その姿はまるで猫じゃらしを前にして手を伸ばす猫そのものの動きだった。
「まあ、じゃれてる分には報告もいらねえだろ」
「駄目ですよ。こういうのは見つけたら報告しないと。とりあえず何かのクエストかもしれないですし、お得意様の冒険者たちにでも情報流しときますよ。良い情報なら後から情報料をもらえるかもですしね」
「はあ、がめついね、お前は」
「……商人プレイを押しつけたお前が言うか? いいんだぞ。この前のお前が出した赤字分の借金を今請求しても……」
「よし、さっさと町に行って後ろの商品売るぞ!」
通りすがりの商人たちはこんな会話をして、動きを止めていた馬に鞭を入れた。そこらの草を食んでいた馬は、一瞬振り向いて嫌そうな顔をしてから鞭に従ってゆっくりと町へと進み始めた。商人たちの頭にはもう次の町での商売のことで頭が一杯で、あの黒猫の事は綺麗さっぱり無くなっているのだった。
***
そんな忘れ去られてしまった黒猫の方はというと、
『おお、また数が増えた! ひい! 近くで見ると蜜蜂の口ってコワッ! うおおお! 子犬サイズだからと思って正直舐めてた。よく考えれば子犬大でも猫の俺より大きいのは当たり前じゃん。なんだよ、パピービー(子犬蜜蜂)って可愛い名前に騙されたなっ! これはこの花畑のボスかもしれないな』
可愛らしい泣き声で盛大に喚いていた。数匹だったパピービーは気付けば十匹を超え、それぞれの個体がキューキューと口元をざわめかせては黒猫目がけて突進を繰り返しているのだ。

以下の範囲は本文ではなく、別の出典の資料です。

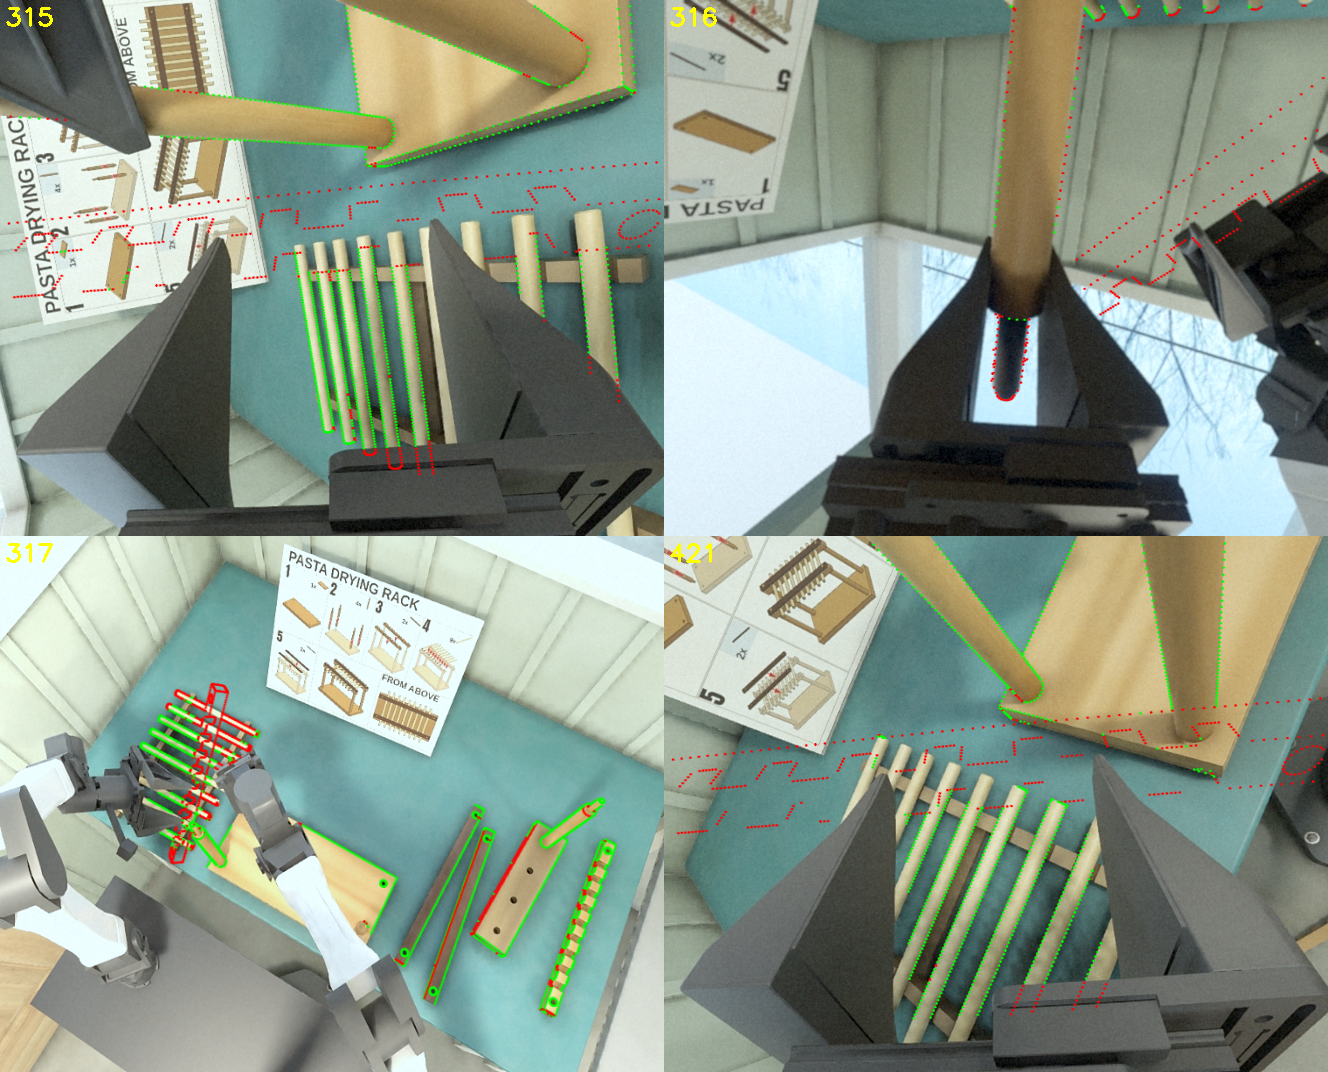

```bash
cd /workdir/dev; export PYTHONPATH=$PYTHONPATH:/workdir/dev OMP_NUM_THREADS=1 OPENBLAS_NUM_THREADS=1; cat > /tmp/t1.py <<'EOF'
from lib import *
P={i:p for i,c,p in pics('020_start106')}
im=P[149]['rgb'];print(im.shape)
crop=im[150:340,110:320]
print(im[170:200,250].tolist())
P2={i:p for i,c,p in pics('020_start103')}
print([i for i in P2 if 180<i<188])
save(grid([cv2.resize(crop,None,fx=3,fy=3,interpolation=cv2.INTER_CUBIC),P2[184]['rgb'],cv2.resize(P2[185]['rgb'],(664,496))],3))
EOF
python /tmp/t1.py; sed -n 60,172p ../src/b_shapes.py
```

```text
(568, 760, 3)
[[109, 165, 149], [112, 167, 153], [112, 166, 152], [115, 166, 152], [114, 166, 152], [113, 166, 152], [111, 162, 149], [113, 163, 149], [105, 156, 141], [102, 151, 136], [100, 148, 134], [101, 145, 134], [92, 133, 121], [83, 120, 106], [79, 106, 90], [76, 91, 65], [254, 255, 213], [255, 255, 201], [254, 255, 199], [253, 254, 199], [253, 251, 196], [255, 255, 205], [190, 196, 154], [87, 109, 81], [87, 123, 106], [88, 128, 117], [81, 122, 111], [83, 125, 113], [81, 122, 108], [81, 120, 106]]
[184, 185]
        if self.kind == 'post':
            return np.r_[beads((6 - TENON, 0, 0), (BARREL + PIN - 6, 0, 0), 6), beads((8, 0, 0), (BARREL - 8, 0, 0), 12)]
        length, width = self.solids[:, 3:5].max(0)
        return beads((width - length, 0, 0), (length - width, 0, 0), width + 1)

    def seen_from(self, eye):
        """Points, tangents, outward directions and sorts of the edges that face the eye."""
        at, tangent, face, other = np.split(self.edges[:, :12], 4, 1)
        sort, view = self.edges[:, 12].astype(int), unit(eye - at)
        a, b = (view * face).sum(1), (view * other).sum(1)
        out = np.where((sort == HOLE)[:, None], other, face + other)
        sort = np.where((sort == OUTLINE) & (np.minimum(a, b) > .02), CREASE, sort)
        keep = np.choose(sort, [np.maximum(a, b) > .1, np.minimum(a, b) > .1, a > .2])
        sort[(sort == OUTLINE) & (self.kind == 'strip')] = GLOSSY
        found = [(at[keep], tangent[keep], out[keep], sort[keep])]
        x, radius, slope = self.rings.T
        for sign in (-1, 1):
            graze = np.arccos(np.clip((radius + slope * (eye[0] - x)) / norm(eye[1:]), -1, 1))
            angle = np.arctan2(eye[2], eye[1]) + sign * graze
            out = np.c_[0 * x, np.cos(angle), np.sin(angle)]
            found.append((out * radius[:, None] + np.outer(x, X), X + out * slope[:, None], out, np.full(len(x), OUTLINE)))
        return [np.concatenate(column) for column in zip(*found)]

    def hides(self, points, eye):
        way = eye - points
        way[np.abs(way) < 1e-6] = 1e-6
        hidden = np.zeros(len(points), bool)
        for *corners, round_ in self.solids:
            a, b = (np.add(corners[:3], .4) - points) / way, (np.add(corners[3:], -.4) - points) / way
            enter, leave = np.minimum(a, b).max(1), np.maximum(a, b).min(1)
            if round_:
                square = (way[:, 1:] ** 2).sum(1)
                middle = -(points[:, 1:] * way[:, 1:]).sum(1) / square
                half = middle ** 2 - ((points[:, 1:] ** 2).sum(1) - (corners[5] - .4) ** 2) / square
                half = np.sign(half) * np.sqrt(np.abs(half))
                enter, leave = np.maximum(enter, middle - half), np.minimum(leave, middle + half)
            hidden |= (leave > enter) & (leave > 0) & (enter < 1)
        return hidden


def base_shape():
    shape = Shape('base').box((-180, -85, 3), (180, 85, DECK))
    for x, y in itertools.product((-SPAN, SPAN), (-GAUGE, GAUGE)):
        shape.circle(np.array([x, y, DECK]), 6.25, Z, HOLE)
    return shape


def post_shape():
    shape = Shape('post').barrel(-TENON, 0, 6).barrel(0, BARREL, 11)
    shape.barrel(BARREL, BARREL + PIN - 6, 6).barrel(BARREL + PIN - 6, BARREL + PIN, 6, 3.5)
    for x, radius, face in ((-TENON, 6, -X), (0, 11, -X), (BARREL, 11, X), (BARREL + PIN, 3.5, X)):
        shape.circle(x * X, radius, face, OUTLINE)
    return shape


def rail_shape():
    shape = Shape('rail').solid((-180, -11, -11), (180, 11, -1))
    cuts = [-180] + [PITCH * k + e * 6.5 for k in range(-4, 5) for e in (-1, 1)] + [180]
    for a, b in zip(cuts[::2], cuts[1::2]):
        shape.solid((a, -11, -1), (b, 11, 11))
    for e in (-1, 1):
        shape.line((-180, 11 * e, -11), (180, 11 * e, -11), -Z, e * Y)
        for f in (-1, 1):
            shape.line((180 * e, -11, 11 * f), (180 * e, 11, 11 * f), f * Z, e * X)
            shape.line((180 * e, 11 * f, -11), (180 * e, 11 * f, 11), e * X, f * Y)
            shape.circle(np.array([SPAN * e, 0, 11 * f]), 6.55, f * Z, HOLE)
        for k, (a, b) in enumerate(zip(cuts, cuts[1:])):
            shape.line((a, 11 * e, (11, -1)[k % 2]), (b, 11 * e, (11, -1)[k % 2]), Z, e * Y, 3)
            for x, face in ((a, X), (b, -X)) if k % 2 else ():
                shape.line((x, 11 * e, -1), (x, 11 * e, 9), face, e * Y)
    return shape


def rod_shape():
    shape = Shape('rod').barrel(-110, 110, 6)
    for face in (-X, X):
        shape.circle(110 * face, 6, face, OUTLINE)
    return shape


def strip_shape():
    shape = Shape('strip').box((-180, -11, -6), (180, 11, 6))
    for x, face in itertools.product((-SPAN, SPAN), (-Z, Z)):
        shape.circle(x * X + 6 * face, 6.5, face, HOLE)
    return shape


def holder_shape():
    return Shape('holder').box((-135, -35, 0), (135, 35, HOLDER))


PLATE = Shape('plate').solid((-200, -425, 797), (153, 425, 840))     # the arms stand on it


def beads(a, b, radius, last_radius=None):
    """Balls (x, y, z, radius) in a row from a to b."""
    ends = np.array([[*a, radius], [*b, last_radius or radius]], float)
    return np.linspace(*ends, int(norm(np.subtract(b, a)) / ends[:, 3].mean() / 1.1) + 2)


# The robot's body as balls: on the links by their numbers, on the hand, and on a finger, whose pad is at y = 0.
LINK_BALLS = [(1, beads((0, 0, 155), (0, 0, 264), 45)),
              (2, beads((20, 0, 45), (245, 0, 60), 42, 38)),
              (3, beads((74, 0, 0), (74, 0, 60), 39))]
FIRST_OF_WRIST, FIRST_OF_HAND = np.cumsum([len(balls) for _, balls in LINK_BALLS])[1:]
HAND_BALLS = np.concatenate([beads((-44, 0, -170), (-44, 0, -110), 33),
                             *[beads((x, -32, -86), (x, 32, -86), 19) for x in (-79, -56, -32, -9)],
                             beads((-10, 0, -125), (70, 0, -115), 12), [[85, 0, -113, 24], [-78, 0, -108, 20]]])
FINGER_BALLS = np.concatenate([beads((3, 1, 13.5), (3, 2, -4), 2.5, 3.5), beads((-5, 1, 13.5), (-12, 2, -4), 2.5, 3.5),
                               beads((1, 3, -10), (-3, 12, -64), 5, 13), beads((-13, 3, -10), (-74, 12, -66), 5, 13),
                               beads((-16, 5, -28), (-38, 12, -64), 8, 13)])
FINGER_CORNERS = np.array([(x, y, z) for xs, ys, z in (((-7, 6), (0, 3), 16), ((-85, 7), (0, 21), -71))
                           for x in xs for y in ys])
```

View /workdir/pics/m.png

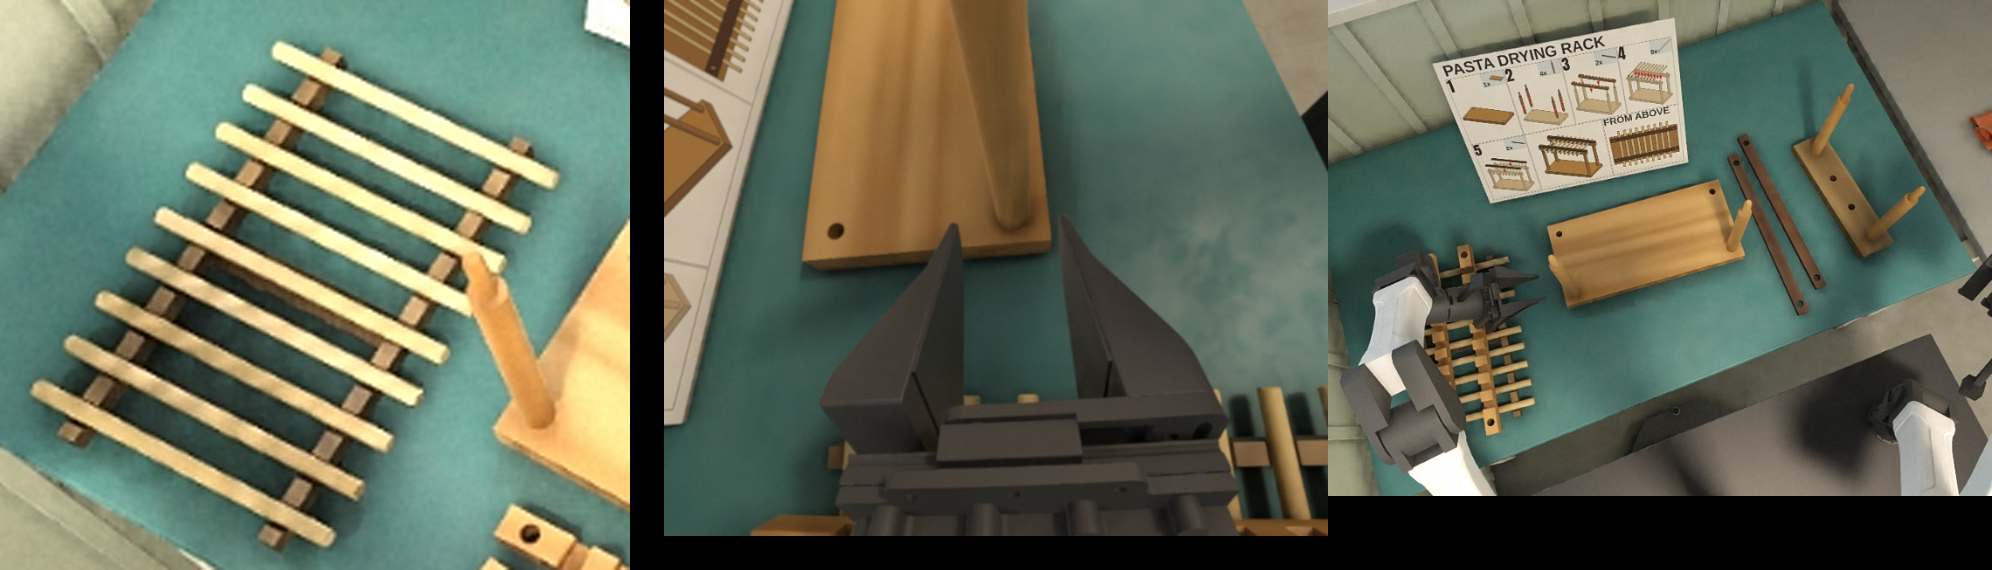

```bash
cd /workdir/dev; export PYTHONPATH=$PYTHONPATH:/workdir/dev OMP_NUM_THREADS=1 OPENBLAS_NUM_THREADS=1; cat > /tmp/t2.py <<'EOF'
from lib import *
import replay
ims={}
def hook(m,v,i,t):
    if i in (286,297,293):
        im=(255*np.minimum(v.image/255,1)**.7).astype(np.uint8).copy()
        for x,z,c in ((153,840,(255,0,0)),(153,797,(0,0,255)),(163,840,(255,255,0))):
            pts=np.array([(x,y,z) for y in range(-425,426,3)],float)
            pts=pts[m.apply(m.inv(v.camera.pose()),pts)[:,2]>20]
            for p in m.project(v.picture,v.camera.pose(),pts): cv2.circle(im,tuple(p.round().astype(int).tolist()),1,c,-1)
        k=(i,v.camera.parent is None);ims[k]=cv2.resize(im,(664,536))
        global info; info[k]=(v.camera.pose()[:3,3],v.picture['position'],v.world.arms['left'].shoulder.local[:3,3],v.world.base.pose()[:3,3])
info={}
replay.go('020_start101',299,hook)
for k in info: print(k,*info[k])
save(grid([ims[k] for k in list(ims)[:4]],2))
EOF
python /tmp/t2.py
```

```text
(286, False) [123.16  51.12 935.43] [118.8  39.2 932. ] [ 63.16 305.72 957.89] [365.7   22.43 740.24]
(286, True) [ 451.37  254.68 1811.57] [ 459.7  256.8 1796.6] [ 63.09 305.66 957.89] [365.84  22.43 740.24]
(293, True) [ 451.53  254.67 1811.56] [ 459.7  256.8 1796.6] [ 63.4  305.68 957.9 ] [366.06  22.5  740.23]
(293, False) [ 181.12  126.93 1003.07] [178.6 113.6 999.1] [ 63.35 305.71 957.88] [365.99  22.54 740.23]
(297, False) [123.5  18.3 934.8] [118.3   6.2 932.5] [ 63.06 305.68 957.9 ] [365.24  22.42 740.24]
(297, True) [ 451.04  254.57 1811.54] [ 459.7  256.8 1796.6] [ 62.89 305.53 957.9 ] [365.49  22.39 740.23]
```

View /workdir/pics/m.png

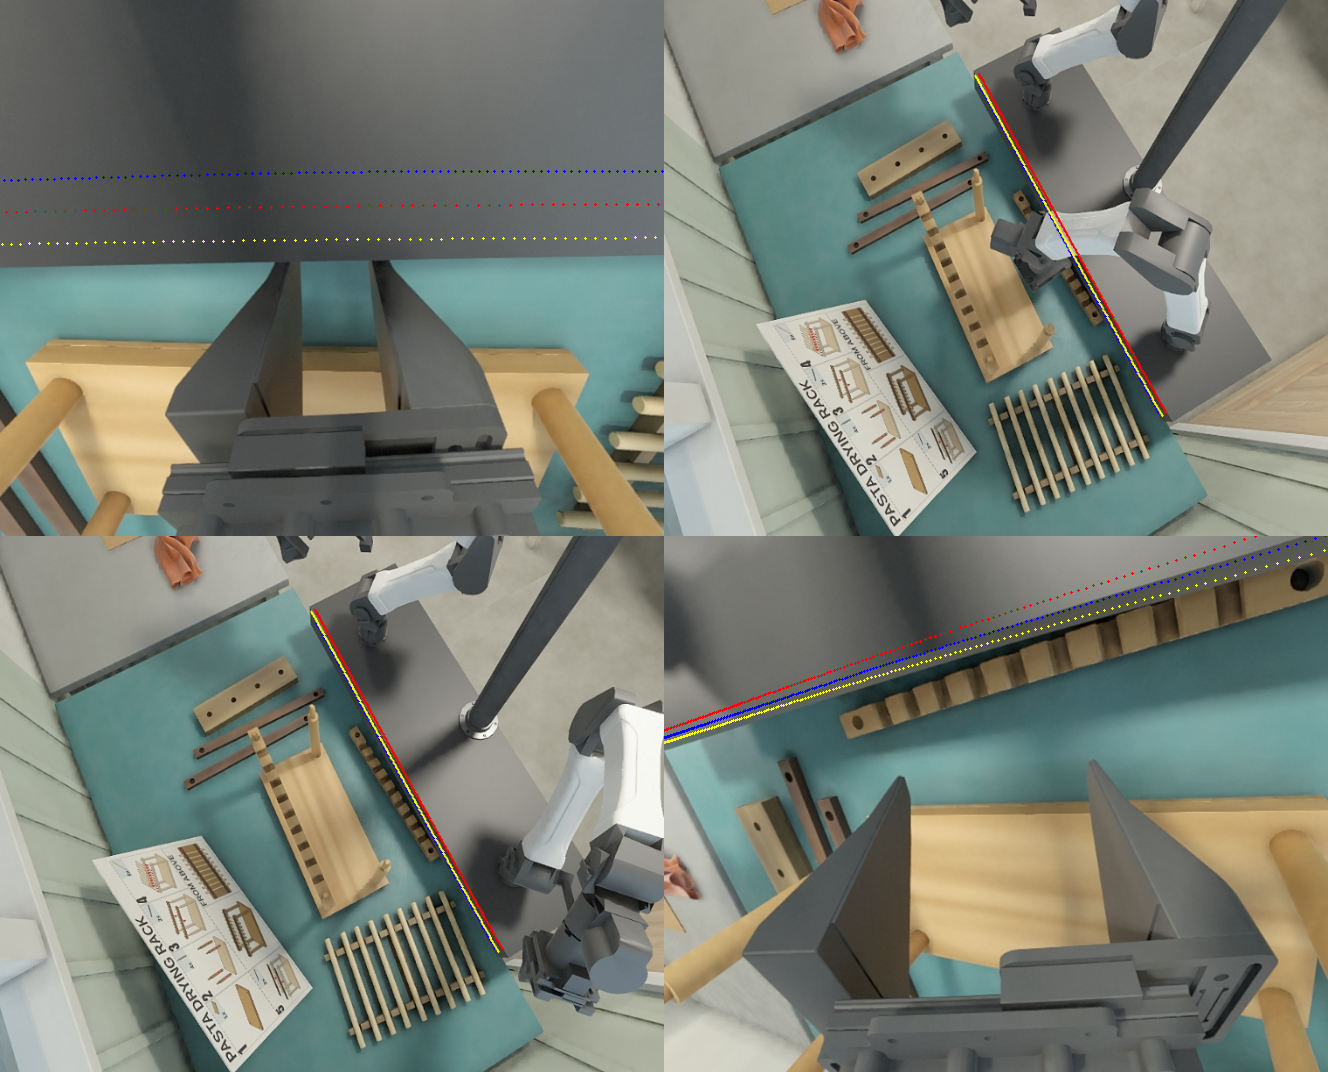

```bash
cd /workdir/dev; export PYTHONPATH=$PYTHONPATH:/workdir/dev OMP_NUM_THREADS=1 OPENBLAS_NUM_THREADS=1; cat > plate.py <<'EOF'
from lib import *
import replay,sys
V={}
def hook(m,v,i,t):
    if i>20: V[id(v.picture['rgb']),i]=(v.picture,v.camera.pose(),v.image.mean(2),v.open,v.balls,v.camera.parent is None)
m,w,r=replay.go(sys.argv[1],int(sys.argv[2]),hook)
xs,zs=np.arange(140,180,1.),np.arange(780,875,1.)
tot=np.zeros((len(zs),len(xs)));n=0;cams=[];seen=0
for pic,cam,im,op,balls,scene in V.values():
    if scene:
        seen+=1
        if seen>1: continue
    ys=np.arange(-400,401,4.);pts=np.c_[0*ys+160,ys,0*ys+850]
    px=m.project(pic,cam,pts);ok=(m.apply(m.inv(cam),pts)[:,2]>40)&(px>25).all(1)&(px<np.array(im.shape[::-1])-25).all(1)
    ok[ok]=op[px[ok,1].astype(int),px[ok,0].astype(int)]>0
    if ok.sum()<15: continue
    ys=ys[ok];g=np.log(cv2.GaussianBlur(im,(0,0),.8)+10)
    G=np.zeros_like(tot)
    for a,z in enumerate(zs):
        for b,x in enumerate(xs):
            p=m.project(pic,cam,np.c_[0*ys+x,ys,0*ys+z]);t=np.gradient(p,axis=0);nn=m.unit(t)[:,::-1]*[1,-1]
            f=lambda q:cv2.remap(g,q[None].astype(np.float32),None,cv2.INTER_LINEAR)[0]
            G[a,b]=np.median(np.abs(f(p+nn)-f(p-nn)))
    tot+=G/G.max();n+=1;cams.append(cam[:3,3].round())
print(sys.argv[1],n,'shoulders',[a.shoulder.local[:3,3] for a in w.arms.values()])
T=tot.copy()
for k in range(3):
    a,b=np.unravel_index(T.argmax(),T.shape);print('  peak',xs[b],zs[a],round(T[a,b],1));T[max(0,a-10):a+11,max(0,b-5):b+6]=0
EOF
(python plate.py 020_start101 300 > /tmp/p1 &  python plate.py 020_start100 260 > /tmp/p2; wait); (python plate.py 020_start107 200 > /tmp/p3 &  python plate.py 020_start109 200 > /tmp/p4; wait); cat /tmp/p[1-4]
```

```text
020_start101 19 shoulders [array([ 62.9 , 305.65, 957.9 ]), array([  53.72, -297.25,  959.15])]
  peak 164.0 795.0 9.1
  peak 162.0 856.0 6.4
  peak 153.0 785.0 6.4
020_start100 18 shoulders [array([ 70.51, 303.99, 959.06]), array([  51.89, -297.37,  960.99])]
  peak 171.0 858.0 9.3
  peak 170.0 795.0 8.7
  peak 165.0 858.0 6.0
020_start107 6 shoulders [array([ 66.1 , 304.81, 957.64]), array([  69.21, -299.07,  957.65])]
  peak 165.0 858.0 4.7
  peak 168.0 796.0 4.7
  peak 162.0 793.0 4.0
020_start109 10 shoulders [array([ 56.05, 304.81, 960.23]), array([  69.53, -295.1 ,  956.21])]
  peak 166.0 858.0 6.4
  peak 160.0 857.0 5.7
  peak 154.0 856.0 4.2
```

この今にもモンスターに食われそうになって喚いている黒猫こそ、このVRMMO『休日の楽園』唯一の獣型アバター、つまりは唯一の非人間型のアバターを選択したプレイヤーなのだった。プレイヤーネームはポチ。
色々あって始まりの街を出たポチは良い昼寝場所を見つけたと思い花畑に駆け込み、そのまま蜜を採取中のパピービーに突撃。攻撃されたと思ったパピービーが仲間を呼んで、今に至っている。ちなみにこのモンスターは攻撃方法が噛み付きだけの低レベルモンスターである。決してボスだったりはしない。
「キューキュー」
一際大きく鳴いたかと思うと、敵はポチに対して一気に攻勢に出た。今まで様子を見るように一匹ずつ攻撃していたのを、二匹、三匹と数を増やしていく。
それに対してポチがしたことは、
『スキル【招き猫】』
そう呟いて前足で空を掻いただけだった。見ている者がいたら、避けろ、と叫んでいるような状況を分かっていないかのような行動だった。次の瞬間、突進によって倒されるポチの姿は……なかった。
何故か、飛んでいた他のパピービーが突撃する別のパピービーの進路上に飛び出して同士討ちしてしまったのだ。それはまるでいきなりポチの方へ引き付けられたかのような、急な軌道を描いての割り込みだった。
その良く分からない状況に、知能も低い昆虫型モンスターであるパピービーの動きが止まる。
『スキル使わないとやっぱり無理そうだ』
ポチのその一言は傍から聞いていたら、ただ「ニャー」と言っているようにしか聞こえなかったけれど、それでもその瞬間ポチの雰囲気が変わったのは分かっただろう。パピービーもそれは分かったが、逃げるという考えを持てるほどに知能は高くなかった。
良く分からないと結論付けた蜜蜂たちは、自分よりも小さい生き物を捕食しようと何も考えず突撃を再開した。それが悪手だとも知らずに。
***
『はあ、これでやっと寝れそうだ』
ポチはため息とともにそう言うと、暖かな太陽な光を感じながら花畑の中で丸くなった。
周囲には死亡エフェクトの光をまき散らしながら消えていくパピービーが、頭と胴体とに断ち切られて落ちていた。
ポチが丸くなって数秒、静かになった花畑には風が花を揺らす音と、小さな寝息だけが響いていた。
お読みいただきありがとうございました。